Валентина выгладила белье отца, аккуратно сложила чистую тельняшку.
Володя пристроился на диване возле отца, который перебирал книги, бумаги, откладывая часть из них в сторону. Улучив удобную минутку, Володя шепнул Никифору Семеновичу:
— Папа… у меня к тебе большая просьба. Только ты выслушай.
— Слушаю, Вова, — откликнулся отец, продолжая перекладывать бумаги.
— Папа, только ты по-серьезному слушай, а условимся, что без шуток.
— Какие тут могут быть шутки? — Отец сдвинул книги в сторону. — Ну, высказывайся, в чем дело?
— Папа, прошу тебя, будь человеком, возьми меня с собой!

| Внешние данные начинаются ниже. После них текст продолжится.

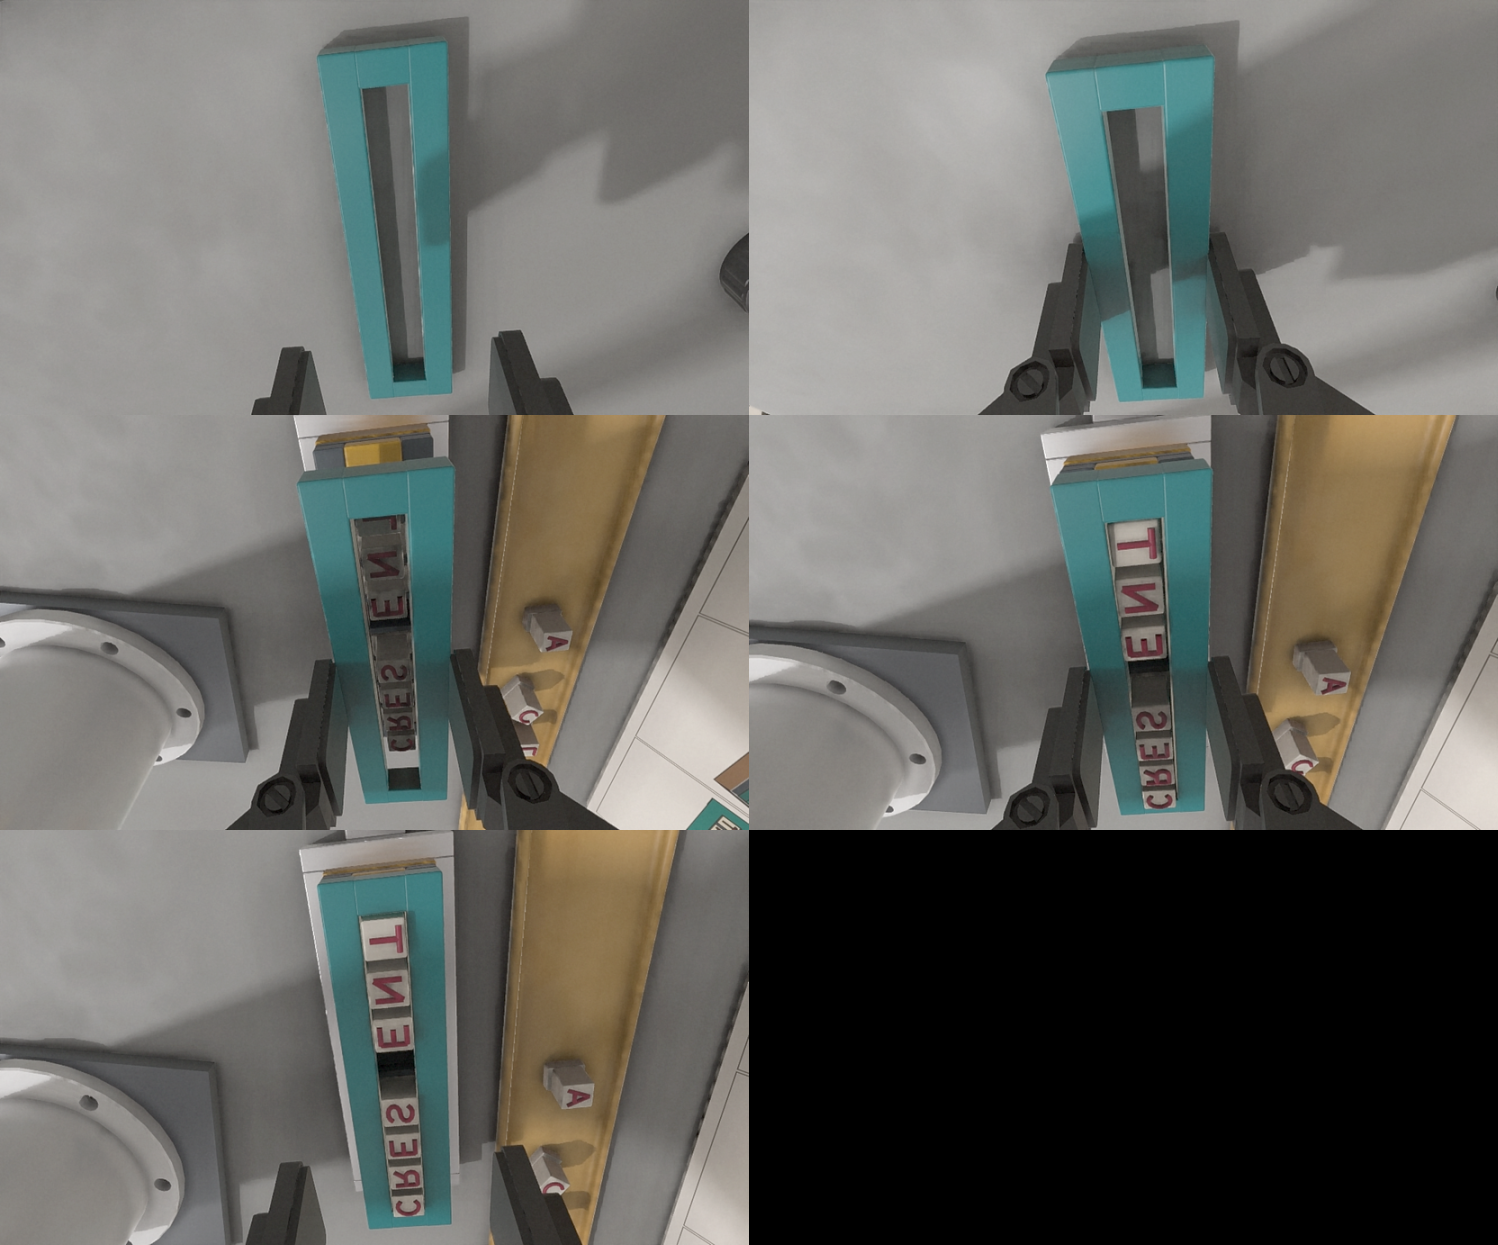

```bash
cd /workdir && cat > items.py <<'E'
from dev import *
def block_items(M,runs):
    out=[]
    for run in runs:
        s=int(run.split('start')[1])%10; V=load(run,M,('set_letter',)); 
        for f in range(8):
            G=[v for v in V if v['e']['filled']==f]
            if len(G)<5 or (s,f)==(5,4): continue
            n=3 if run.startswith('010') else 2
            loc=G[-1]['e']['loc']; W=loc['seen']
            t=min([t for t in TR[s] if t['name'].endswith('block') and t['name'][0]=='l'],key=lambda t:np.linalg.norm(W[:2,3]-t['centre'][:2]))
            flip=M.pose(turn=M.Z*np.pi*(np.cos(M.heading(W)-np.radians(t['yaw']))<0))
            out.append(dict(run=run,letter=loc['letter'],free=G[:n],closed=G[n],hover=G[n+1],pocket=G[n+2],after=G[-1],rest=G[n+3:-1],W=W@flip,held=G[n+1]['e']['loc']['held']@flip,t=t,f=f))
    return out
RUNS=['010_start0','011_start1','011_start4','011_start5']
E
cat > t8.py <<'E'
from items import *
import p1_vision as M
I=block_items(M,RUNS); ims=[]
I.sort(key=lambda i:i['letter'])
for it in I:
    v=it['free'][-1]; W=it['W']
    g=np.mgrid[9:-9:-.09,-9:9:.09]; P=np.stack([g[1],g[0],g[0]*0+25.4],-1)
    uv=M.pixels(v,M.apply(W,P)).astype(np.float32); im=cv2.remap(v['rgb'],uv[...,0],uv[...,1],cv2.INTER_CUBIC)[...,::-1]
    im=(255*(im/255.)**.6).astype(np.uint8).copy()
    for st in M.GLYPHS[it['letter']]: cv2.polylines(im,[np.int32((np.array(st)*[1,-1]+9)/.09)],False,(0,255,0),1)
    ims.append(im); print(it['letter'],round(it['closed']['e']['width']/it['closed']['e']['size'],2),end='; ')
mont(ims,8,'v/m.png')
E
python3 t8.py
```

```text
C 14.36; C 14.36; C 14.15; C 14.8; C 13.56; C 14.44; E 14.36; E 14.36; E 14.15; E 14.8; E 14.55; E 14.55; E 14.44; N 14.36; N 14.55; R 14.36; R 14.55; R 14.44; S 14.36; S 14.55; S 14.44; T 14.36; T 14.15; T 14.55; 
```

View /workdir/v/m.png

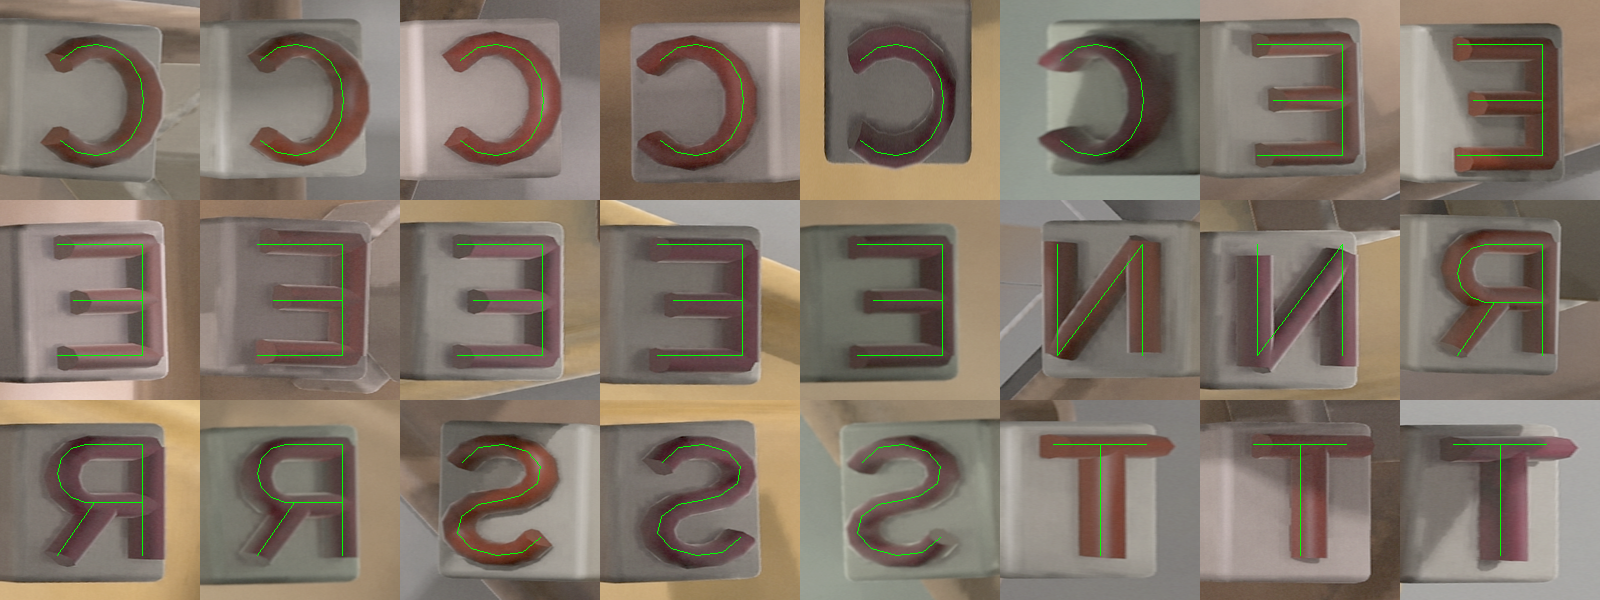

— Вот, вот! — донеслось от стола, где была мать. — Только и слышу от него все дни. А тут еще убежать грозился.
— Куда это? — удивился отец.
— На военный флот. Буду юнгой у тебя. Плавать я умею — это раз. В тир я ходил — значит, стрелять научусь скоро — это два.
— Во-первых, если дело на счет пошло, так у тебя получилось пока не два, а полтора, раз еще только обещаешь научиться, — отвечал отец. — А главное, тебе там делать нечего. Ты дома тут больше пригодишься, я так считаю. За хозяина станешь. Мужчина!